European Meat Processing Industry Slowly Evolving

Over the last number of years, some of the major European meat processors were at a crossroads in terms of the direction their business was heading with the majority having no operations outside their domestic country, writes Peter Duggan, Strategic Information Services, Bord Bia-Irish Food Board.
calendar icon 30 June 2012
clock icon 2 minute read

This has represented a real challenge to expansion with the main players growing their business by expanding domestic production.

Some companies have restructured their business to concentrate on margin at the expense of volume according to GIRA’s Meat Panorama report, which focuses on developments among Europe’s largest meat processors.

In 2005, the top 15 European meat companies accounted for 23 per cent of EU-27 meat output at 9.9 million tonnes.

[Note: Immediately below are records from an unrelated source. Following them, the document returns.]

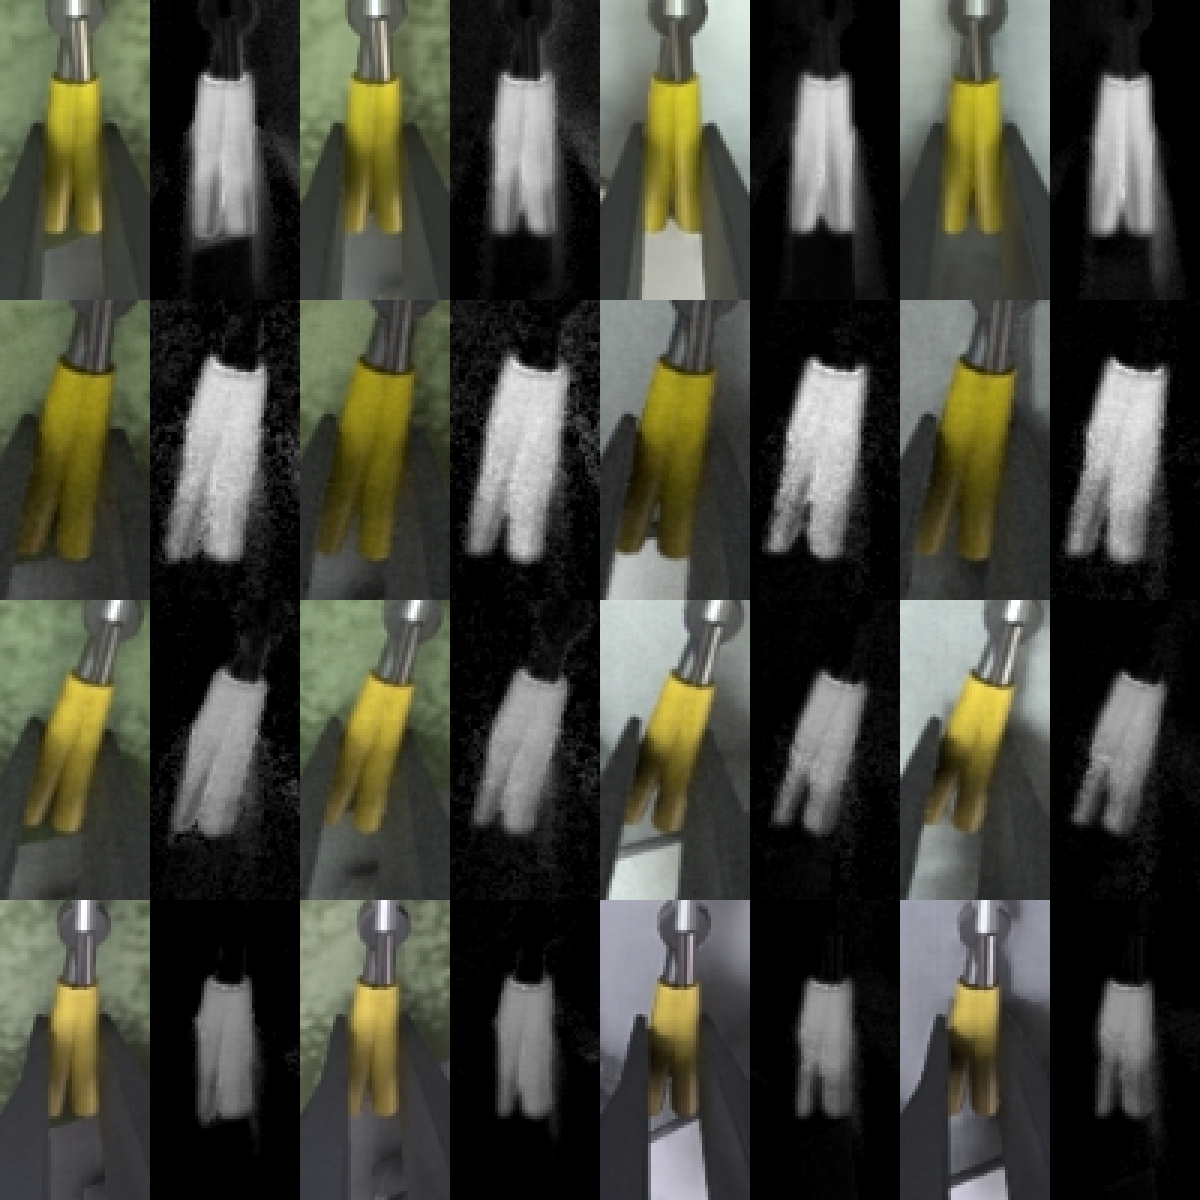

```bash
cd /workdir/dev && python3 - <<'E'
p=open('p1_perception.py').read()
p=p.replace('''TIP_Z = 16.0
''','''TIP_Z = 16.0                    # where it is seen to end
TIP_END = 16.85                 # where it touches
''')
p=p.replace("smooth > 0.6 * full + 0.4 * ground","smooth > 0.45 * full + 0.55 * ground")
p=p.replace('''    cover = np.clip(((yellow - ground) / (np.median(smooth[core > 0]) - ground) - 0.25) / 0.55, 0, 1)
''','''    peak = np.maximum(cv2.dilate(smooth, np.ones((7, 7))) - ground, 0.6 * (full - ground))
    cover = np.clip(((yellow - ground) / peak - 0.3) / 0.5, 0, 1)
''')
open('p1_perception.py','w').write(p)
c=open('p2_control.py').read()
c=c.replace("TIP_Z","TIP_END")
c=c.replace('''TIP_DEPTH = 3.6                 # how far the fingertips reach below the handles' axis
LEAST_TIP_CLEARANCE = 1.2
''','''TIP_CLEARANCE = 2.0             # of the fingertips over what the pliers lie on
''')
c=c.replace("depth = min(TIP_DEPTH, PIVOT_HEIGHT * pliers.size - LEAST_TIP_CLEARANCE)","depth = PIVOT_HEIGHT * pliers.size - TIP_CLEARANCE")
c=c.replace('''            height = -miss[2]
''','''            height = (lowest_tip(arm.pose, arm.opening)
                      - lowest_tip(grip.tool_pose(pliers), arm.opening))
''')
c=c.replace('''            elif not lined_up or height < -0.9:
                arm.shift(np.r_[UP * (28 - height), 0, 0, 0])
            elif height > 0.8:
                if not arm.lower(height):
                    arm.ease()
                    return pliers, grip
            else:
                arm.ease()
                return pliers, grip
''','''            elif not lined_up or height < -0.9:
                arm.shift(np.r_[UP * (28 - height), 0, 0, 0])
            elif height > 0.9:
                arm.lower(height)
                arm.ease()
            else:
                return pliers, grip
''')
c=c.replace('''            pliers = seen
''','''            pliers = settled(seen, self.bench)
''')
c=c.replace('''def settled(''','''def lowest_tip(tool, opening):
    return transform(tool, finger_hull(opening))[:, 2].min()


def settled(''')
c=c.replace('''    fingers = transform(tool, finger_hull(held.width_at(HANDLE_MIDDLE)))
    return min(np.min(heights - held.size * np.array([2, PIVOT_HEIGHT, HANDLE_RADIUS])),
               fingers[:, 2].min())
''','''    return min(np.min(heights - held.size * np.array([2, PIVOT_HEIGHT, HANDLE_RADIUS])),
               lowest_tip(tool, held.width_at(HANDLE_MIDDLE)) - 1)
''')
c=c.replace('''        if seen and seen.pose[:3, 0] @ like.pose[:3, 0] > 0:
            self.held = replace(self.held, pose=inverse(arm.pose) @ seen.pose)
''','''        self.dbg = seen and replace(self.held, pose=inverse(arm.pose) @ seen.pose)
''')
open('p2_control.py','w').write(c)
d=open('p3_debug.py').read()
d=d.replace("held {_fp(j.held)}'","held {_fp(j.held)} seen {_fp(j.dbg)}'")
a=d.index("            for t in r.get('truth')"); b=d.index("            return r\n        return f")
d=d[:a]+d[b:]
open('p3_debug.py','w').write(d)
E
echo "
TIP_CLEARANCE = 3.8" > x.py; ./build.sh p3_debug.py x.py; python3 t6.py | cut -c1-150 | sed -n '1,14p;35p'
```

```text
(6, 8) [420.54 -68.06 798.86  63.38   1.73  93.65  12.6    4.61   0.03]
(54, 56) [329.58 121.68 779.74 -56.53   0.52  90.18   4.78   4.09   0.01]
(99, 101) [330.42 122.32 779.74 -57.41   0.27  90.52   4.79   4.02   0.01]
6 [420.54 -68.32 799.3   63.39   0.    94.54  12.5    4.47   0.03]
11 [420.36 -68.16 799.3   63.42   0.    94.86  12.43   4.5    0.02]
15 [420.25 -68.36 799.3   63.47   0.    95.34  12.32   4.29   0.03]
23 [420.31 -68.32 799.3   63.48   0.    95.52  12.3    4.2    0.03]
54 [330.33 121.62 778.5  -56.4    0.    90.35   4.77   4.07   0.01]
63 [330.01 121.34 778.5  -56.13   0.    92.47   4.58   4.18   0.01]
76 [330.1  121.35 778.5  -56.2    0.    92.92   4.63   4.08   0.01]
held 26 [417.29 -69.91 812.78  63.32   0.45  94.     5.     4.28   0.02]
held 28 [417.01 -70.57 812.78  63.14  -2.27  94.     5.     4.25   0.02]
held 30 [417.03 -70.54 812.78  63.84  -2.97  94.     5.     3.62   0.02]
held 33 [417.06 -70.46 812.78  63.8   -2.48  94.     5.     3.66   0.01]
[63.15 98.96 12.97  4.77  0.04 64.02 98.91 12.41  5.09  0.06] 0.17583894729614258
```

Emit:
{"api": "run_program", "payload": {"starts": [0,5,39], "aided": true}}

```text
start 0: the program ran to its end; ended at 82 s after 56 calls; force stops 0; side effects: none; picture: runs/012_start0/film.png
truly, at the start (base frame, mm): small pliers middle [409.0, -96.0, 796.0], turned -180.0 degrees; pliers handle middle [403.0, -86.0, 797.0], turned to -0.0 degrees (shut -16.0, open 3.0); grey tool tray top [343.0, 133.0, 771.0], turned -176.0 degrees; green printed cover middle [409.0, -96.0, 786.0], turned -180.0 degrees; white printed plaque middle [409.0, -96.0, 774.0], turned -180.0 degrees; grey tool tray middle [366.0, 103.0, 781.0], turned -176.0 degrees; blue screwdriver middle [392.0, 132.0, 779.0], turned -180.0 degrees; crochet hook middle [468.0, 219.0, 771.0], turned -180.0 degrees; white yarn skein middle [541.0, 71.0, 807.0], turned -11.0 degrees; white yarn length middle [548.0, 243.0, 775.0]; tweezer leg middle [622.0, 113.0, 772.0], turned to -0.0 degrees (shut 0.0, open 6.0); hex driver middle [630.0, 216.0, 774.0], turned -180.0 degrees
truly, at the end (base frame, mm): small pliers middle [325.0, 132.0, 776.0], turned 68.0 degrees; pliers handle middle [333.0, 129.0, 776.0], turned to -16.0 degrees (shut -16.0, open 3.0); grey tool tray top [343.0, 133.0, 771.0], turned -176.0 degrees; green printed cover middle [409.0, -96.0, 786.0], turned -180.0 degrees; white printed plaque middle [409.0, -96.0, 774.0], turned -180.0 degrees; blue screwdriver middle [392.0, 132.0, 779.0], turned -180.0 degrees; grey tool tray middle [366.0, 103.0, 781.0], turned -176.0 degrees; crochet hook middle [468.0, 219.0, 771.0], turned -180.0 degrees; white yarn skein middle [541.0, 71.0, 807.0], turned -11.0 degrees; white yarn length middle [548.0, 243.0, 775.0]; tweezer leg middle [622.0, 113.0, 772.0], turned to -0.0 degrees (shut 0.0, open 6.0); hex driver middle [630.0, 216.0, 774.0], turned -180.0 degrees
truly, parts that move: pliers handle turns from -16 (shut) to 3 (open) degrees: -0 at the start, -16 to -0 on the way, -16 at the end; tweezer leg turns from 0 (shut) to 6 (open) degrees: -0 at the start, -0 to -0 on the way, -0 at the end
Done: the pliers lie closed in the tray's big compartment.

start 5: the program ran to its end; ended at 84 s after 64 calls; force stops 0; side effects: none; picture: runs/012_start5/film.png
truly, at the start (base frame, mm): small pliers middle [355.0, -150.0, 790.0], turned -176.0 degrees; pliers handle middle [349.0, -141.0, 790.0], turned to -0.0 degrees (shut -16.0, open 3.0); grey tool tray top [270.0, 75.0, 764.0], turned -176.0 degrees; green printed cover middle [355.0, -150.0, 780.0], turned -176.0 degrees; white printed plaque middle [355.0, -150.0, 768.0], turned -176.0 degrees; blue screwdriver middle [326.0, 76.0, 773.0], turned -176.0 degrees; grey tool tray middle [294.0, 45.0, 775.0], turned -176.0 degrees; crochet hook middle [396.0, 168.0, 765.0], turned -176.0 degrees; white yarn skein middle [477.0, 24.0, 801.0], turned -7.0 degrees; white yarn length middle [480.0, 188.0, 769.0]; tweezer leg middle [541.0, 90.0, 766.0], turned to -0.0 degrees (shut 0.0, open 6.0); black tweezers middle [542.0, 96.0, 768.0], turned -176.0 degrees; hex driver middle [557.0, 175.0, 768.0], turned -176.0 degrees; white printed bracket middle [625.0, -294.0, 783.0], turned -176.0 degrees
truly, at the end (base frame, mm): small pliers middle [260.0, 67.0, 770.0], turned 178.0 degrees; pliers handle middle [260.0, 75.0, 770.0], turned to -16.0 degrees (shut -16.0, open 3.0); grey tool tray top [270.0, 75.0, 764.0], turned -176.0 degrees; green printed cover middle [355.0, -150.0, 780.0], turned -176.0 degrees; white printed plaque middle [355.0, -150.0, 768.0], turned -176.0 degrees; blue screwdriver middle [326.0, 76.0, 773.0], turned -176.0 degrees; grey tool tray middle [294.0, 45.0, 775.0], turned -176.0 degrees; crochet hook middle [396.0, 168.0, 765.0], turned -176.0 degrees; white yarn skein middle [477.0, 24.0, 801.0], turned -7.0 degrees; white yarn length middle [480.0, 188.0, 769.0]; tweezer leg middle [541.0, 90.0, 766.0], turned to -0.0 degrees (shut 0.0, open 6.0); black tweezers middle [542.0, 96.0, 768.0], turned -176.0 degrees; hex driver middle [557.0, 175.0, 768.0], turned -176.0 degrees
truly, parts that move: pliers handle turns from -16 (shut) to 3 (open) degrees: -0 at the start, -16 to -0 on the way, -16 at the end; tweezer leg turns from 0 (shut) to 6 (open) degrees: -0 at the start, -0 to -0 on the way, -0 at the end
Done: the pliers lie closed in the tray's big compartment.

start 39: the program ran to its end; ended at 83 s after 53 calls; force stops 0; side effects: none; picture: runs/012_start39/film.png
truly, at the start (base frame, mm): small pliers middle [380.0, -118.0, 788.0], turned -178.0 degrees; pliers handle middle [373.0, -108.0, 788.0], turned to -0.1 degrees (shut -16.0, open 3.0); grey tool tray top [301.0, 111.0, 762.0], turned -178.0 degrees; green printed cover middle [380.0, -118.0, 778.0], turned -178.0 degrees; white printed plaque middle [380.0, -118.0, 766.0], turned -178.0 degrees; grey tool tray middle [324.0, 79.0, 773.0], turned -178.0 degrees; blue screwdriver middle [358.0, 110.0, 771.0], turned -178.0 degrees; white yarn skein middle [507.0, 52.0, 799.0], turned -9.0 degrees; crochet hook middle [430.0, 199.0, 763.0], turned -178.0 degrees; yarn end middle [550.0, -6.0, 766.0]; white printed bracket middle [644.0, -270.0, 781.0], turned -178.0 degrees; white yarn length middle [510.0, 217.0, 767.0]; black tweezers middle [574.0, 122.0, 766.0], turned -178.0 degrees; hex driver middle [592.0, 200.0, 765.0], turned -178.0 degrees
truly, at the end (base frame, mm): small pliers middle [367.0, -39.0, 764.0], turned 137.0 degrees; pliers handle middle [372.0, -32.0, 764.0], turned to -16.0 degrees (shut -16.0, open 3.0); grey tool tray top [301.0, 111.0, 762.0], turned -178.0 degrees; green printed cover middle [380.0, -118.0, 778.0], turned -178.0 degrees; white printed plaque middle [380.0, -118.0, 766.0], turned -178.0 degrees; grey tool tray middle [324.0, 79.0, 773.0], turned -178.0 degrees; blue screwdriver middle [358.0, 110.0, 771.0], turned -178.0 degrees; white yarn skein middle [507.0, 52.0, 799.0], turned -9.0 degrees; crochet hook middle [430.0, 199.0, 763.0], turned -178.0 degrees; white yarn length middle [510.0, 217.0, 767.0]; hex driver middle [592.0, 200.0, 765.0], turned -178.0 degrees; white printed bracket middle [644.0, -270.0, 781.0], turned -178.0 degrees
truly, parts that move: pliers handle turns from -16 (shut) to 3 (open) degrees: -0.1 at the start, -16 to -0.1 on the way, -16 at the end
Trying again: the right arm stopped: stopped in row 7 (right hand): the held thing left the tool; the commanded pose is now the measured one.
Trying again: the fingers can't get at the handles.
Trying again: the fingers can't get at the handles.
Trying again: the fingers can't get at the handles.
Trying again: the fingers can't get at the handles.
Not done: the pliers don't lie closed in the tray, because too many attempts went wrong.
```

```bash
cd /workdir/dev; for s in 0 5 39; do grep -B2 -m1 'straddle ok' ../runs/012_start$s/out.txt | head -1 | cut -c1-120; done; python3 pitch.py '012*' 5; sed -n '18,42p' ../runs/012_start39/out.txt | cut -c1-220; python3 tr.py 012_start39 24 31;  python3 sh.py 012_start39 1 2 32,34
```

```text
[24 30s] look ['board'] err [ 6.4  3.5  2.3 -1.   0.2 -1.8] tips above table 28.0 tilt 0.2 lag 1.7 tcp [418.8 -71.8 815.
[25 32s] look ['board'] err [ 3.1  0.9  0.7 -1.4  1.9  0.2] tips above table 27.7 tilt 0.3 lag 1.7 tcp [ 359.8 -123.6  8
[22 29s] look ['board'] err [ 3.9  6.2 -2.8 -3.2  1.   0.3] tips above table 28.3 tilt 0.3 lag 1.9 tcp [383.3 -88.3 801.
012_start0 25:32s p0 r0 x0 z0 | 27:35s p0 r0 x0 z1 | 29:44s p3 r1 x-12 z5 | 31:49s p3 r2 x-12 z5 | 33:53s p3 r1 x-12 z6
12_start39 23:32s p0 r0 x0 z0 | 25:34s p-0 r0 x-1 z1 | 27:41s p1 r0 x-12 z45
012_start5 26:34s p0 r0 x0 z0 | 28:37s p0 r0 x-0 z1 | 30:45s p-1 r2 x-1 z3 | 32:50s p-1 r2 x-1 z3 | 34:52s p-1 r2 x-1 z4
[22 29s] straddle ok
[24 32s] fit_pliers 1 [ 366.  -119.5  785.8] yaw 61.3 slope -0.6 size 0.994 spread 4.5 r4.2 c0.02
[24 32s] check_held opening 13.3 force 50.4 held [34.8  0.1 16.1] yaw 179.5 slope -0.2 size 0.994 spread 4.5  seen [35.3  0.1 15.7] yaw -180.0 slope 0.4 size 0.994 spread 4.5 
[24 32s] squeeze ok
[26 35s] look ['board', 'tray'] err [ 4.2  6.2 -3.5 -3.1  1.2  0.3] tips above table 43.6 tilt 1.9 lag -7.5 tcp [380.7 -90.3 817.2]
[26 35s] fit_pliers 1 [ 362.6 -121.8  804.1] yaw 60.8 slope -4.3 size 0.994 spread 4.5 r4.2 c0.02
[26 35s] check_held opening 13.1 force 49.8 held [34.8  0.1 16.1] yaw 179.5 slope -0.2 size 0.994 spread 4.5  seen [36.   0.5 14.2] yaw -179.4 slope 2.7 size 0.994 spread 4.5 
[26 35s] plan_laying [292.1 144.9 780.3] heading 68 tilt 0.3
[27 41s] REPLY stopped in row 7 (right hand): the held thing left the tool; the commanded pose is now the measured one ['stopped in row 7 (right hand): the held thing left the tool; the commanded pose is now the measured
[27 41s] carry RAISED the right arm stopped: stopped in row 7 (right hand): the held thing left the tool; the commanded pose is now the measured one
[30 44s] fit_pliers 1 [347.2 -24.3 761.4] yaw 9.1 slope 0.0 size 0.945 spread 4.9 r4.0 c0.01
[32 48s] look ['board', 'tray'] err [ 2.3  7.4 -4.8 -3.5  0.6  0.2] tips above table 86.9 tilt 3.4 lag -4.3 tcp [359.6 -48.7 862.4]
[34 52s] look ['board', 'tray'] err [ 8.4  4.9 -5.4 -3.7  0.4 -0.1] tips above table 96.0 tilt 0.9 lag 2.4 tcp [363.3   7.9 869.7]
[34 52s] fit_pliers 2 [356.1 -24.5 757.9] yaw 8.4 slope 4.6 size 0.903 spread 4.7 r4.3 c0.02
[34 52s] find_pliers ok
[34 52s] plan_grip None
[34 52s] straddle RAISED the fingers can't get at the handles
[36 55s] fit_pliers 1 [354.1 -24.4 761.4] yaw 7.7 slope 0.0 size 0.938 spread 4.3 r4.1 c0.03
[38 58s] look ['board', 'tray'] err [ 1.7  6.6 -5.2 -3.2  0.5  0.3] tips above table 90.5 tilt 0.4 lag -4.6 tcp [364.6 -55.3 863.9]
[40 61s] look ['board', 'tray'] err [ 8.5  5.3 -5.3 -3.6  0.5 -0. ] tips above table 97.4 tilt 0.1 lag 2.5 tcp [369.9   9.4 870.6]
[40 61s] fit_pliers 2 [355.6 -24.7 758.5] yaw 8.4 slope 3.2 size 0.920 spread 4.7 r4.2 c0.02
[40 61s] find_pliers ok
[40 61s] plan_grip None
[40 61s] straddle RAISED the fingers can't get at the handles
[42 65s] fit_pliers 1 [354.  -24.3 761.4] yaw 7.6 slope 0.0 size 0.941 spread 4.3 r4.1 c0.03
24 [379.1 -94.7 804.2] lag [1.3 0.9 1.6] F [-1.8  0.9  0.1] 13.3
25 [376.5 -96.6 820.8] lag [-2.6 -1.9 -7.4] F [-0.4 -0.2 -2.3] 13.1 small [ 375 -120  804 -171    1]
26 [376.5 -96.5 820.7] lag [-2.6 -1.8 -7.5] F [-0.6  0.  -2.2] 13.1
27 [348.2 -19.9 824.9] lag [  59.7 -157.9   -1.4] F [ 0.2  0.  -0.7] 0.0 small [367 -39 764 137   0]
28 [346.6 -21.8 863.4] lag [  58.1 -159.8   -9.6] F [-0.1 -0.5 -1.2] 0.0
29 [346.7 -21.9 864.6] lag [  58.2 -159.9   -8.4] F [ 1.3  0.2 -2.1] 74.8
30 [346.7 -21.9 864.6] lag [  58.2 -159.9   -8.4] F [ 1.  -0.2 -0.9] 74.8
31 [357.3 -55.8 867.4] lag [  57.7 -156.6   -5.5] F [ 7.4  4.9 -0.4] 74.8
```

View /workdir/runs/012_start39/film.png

Following consolidation and expansion, the market share of the top 15 companies increased to 28 per cent or 12.1 million tonnes by 2010.

The leading meat processor in Europe in 2010 was Vion.

Despite being the main player on the European landscape, GIRA report that it has faced increasing pressure from Tonnies in their pig processing business. This reflects the manner in which the German company is run in terms of strategic management and being a quality low cost processor.

To grow meat market share in volume terms, Vion has relied on the poultry industry to drive the company forward, a sector up until recently which Vion was not was engaged in.

A significant lack of industry concentration is evident across most European countries. For this to change, some of the below factors will be crucial to changing this outcome according to GIRA:

  • Forward integration into secondary cutting and perhaps retail packing, and even further processing.
  • Increase overlap between red meat (pigmeat and beef), and poultry.
  • Labour cost and availability issues – with automation being increasingly popular.